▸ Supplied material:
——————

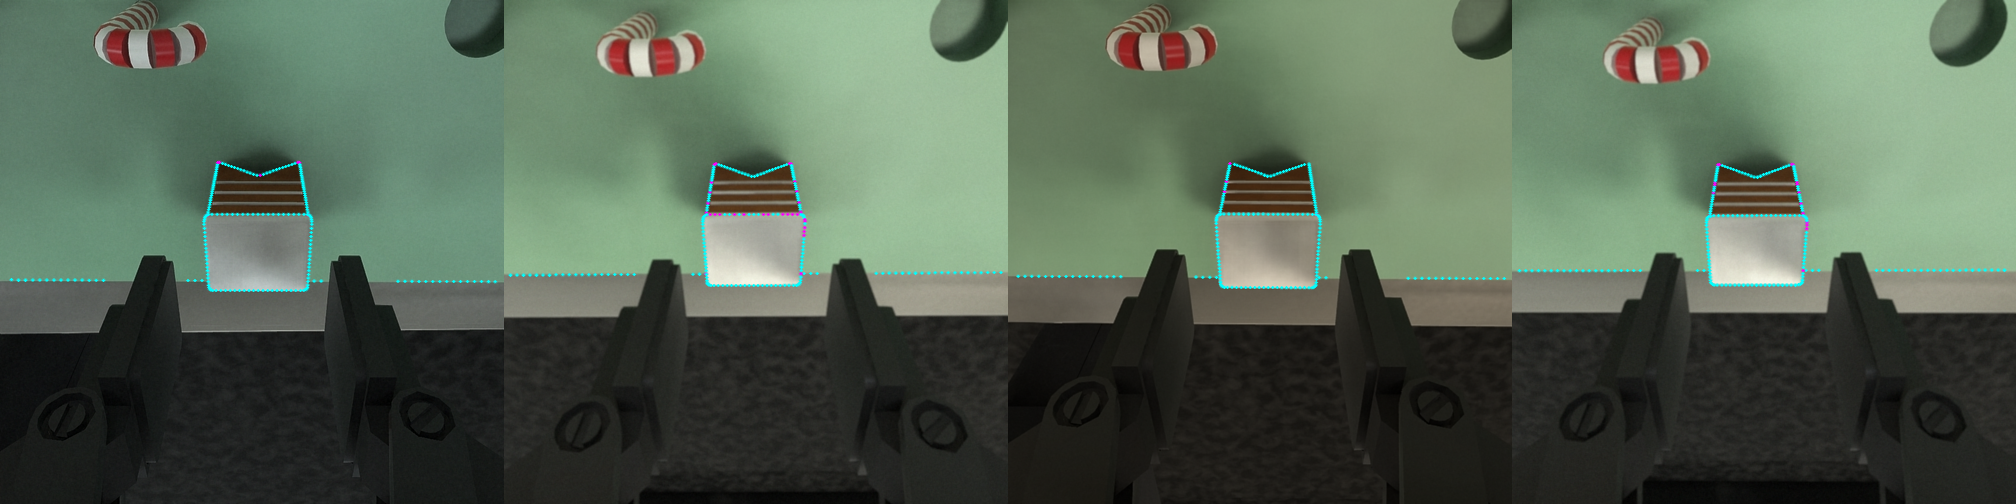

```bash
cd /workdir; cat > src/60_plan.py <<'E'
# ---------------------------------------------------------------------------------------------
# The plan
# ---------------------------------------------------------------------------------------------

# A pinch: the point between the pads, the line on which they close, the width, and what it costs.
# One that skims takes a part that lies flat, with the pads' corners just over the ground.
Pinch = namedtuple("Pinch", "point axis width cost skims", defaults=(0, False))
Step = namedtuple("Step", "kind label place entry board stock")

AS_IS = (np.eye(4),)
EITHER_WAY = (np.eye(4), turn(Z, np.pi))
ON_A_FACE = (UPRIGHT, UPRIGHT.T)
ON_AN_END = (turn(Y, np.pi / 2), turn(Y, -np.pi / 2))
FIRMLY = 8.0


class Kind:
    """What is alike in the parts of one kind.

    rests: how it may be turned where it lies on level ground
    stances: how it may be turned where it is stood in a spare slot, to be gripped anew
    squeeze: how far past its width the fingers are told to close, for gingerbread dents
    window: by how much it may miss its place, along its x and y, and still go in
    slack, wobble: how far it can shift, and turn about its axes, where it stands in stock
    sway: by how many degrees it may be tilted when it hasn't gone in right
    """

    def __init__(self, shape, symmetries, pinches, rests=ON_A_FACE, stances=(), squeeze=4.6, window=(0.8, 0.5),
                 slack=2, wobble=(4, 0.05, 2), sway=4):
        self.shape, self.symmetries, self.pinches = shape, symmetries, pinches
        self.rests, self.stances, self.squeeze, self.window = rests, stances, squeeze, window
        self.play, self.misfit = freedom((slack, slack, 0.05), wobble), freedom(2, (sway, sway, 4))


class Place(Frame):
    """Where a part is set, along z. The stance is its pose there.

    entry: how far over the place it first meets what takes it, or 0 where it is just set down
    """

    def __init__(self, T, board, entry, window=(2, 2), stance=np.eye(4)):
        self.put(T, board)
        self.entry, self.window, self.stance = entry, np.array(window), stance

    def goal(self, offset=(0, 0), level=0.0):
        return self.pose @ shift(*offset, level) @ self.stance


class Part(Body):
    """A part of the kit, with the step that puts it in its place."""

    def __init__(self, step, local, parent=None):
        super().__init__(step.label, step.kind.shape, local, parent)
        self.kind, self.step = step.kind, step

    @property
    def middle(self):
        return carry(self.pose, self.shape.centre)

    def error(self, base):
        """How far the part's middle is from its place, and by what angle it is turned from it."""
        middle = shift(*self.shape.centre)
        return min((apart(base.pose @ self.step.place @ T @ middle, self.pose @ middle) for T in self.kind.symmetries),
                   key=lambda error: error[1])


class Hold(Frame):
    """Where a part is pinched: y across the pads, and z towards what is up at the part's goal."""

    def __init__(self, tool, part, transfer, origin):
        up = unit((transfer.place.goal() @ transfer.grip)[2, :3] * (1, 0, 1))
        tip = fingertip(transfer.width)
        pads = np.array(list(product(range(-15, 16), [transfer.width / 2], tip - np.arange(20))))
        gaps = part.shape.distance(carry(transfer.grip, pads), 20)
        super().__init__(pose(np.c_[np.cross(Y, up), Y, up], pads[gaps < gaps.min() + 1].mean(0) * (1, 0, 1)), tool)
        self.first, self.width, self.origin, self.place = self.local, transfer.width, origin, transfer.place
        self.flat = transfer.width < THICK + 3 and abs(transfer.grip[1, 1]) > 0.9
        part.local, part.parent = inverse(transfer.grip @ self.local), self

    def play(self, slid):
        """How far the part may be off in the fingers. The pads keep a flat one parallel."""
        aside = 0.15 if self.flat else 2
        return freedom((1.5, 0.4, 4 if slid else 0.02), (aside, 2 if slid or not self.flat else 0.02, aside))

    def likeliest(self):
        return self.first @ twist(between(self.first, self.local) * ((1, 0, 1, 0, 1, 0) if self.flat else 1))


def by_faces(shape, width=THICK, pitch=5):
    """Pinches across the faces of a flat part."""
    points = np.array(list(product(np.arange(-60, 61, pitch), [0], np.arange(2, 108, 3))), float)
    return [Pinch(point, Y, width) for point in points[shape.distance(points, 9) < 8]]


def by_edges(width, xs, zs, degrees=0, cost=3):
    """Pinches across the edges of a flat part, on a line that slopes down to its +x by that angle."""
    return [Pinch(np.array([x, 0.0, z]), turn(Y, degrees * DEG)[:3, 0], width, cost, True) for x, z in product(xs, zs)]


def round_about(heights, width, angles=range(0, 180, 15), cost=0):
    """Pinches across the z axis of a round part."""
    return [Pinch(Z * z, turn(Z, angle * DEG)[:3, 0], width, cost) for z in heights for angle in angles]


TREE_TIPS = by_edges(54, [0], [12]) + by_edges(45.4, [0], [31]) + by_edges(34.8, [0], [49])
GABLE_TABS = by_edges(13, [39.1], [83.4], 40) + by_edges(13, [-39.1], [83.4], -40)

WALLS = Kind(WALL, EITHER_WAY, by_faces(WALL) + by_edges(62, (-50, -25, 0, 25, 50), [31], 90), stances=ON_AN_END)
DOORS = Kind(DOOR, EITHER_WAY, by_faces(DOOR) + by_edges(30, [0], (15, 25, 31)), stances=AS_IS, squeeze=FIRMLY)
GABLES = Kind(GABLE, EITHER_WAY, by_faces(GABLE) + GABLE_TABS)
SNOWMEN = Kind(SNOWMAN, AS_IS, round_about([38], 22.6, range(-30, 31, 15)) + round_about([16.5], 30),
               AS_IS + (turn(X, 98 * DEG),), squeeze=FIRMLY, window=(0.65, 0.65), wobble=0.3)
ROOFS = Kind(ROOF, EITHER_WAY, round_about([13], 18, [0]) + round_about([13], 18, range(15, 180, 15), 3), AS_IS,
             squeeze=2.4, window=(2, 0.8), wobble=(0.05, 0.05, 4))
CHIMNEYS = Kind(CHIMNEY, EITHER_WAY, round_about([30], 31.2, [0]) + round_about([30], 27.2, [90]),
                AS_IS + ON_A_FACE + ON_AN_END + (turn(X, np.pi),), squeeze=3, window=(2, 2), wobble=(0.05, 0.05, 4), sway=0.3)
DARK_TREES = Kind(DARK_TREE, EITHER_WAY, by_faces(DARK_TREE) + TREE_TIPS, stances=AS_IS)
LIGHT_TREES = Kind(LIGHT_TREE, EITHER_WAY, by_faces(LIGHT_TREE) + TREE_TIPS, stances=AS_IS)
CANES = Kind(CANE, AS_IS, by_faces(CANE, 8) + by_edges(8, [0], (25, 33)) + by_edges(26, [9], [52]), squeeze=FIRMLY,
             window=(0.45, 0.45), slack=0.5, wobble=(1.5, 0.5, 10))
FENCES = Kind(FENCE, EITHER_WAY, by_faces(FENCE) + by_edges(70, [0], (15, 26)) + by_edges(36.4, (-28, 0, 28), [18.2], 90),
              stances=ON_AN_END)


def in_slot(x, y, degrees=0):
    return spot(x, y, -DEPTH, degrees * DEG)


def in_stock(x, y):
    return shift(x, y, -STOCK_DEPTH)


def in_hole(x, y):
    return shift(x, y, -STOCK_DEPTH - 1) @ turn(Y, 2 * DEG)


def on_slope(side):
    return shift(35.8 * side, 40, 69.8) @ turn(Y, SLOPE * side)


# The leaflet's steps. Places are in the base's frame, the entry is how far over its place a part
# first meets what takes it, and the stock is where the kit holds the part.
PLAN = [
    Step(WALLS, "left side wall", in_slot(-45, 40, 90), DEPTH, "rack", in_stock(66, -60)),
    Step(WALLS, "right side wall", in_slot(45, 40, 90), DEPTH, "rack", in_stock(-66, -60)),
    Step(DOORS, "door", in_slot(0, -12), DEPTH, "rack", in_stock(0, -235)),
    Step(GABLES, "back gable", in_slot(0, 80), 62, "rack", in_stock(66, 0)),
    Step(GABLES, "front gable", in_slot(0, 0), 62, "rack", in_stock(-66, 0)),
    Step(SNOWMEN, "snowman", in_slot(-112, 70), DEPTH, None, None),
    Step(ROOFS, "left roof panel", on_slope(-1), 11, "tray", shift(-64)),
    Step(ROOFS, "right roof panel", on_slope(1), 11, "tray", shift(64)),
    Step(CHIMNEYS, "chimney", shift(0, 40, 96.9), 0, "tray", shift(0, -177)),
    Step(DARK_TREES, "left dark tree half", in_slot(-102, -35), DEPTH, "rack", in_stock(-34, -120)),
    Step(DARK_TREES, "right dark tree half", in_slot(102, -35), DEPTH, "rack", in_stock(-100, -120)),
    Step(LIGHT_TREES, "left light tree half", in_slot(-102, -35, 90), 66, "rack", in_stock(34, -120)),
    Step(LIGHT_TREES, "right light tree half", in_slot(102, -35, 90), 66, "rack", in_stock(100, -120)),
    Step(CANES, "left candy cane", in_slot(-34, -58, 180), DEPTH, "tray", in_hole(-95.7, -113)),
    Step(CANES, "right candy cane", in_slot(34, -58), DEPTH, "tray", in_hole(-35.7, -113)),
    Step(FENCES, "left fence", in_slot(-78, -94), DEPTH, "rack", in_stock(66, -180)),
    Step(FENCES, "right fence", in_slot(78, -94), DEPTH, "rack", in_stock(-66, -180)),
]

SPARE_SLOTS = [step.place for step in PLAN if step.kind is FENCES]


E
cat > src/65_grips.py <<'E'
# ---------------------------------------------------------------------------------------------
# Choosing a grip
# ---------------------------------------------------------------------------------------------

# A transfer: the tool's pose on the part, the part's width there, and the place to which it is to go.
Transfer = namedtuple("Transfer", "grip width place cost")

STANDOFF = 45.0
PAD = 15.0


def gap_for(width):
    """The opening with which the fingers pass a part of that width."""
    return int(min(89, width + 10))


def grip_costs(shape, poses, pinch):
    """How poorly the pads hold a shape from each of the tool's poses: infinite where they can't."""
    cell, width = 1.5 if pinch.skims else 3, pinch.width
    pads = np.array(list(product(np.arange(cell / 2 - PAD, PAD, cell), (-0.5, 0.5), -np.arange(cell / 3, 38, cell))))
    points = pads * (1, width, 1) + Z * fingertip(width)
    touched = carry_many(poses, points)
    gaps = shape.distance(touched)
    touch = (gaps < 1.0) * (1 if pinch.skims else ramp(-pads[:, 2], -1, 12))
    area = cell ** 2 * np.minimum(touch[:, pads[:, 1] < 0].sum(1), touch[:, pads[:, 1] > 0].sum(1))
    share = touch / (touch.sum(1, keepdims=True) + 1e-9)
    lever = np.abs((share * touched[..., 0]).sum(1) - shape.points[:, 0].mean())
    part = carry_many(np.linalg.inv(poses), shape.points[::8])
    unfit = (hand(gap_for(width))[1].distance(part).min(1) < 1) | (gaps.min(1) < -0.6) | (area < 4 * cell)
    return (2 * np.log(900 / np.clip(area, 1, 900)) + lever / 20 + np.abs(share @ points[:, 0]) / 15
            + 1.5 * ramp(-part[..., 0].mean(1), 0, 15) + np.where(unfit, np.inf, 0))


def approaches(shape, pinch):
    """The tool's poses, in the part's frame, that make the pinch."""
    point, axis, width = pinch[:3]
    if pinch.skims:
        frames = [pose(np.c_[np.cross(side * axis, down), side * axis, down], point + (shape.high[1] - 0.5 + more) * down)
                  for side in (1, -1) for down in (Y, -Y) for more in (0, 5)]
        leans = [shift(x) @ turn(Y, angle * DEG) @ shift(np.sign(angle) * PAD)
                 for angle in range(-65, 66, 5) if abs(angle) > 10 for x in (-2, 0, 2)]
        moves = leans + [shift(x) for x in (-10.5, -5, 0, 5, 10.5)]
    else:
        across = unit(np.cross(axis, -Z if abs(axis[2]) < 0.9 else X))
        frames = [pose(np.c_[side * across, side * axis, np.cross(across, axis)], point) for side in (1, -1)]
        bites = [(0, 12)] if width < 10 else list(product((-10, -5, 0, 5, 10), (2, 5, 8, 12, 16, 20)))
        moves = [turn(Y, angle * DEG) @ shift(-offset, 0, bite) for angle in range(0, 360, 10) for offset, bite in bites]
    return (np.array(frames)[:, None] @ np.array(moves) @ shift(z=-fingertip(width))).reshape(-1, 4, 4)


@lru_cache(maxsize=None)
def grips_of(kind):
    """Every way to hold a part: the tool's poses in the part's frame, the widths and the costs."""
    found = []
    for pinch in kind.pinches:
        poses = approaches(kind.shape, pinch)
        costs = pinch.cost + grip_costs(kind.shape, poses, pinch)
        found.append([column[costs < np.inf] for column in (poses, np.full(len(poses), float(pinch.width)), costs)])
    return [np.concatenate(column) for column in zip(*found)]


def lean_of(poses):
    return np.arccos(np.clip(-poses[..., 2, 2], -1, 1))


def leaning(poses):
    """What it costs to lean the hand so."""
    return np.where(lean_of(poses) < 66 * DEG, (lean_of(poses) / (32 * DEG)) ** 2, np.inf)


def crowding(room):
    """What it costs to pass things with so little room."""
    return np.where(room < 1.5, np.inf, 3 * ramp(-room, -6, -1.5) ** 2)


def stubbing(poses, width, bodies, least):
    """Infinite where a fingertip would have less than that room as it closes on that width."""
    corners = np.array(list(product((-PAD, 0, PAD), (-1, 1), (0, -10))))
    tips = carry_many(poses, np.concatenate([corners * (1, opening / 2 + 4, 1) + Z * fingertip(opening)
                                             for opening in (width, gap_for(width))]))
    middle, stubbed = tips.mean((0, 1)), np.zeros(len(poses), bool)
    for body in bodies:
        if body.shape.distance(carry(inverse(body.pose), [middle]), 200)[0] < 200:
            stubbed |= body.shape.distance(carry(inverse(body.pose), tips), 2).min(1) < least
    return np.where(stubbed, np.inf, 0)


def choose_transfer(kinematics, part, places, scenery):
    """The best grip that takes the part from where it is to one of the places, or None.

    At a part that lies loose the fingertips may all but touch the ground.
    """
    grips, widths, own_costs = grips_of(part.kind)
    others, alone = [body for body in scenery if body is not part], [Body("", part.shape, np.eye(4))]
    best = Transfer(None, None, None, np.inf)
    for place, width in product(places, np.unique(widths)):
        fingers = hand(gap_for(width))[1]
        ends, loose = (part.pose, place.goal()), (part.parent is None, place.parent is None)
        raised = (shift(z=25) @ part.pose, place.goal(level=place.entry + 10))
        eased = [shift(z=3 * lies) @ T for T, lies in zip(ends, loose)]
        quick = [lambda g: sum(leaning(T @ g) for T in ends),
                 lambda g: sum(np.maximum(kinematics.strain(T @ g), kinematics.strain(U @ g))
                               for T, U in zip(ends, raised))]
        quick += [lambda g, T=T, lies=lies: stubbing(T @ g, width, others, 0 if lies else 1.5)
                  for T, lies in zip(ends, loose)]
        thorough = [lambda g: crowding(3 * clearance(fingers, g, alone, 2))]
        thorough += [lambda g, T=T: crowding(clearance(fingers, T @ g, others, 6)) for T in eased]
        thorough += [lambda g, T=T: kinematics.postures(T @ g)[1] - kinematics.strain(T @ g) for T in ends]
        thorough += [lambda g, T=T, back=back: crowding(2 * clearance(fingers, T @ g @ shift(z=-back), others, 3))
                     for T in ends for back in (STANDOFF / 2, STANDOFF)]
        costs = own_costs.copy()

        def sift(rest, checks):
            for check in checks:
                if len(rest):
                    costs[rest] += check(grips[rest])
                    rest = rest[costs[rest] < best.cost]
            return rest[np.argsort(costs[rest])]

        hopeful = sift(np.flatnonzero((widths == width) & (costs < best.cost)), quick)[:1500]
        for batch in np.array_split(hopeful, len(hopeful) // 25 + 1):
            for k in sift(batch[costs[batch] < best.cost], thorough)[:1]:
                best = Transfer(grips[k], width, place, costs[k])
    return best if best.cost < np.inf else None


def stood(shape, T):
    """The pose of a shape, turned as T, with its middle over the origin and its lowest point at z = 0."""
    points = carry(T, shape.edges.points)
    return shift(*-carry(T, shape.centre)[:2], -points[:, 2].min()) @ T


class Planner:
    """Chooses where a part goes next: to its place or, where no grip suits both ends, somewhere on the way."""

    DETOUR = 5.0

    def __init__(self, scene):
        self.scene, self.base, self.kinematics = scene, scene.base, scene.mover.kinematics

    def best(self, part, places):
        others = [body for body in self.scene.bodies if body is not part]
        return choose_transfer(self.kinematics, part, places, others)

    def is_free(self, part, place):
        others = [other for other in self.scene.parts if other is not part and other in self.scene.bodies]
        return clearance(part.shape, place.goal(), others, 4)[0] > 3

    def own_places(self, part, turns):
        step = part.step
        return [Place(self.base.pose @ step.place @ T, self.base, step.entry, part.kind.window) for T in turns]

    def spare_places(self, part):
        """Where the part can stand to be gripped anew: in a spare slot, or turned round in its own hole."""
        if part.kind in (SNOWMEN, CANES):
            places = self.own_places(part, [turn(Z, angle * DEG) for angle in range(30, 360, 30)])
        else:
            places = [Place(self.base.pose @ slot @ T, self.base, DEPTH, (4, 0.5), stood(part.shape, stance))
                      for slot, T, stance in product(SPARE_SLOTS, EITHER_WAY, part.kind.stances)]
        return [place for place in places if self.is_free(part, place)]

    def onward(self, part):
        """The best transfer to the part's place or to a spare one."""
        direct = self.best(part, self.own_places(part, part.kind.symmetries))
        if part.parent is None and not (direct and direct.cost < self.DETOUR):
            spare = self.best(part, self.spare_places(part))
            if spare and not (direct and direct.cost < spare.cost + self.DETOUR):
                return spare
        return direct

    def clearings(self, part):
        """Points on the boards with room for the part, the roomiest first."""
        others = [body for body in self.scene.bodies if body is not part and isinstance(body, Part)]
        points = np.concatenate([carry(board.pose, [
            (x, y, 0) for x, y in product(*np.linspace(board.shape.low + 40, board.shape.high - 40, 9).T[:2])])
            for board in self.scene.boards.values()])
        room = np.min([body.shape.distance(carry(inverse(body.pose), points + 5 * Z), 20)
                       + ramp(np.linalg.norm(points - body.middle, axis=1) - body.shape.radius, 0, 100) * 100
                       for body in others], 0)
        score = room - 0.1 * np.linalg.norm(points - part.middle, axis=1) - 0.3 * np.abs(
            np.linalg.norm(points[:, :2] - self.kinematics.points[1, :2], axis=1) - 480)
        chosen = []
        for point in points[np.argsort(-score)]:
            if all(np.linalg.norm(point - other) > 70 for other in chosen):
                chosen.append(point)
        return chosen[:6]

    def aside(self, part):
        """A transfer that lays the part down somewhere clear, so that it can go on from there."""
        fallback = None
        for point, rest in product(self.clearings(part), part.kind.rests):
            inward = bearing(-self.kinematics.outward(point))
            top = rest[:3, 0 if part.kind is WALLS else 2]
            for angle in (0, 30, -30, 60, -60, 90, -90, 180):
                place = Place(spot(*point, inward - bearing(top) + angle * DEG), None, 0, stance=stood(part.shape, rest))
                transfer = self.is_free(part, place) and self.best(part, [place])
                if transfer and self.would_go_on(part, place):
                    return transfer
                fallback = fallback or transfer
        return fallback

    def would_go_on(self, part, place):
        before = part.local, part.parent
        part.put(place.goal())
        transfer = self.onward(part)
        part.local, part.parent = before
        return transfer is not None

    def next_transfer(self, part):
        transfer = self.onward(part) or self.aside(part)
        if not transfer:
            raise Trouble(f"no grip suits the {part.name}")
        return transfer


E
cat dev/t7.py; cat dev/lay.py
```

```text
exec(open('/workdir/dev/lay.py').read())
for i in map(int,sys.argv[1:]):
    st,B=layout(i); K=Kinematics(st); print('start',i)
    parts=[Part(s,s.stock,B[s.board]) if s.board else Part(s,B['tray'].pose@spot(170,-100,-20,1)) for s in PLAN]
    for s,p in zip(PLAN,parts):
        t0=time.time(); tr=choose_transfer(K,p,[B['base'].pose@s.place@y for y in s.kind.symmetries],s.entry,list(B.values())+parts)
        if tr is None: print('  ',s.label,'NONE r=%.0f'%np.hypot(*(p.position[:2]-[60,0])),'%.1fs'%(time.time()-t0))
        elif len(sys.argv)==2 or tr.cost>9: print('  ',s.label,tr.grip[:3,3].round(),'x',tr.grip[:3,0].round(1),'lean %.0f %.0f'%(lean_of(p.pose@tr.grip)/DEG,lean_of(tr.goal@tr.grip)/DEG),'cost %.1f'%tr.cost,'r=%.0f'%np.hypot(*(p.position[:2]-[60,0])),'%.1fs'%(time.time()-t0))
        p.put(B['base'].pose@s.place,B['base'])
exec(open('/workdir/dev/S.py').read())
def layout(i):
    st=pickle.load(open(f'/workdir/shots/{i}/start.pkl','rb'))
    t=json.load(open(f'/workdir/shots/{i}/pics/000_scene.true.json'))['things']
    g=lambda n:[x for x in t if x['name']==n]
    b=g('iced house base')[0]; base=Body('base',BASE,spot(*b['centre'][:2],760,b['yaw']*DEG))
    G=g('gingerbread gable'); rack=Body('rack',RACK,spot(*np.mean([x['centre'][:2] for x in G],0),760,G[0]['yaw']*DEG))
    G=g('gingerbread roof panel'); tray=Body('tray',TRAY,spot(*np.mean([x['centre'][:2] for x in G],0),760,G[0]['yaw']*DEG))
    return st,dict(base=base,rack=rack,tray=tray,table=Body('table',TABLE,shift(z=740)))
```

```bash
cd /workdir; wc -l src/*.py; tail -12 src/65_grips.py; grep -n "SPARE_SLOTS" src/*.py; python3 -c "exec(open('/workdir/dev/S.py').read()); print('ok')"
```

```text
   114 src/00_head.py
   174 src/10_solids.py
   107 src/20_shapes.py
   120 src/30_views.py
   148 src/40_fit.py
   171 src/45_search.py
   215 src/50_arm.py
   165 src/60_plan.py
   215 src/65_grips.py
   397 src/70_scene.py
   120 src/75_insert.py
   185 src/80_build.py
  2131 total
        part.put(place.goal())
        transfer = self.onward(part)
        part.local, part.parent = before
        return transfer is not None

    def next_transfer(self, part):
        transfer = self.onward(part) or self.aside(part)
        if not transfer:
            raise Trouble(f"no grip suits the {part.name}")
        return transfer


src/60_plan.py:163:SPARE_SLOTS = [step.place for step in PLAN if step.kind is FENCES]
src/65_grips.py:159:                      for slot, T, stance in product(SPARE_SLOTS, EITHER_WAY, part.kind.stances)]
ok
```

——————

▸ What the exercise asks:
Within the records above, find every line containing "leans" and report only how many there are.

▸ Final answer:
2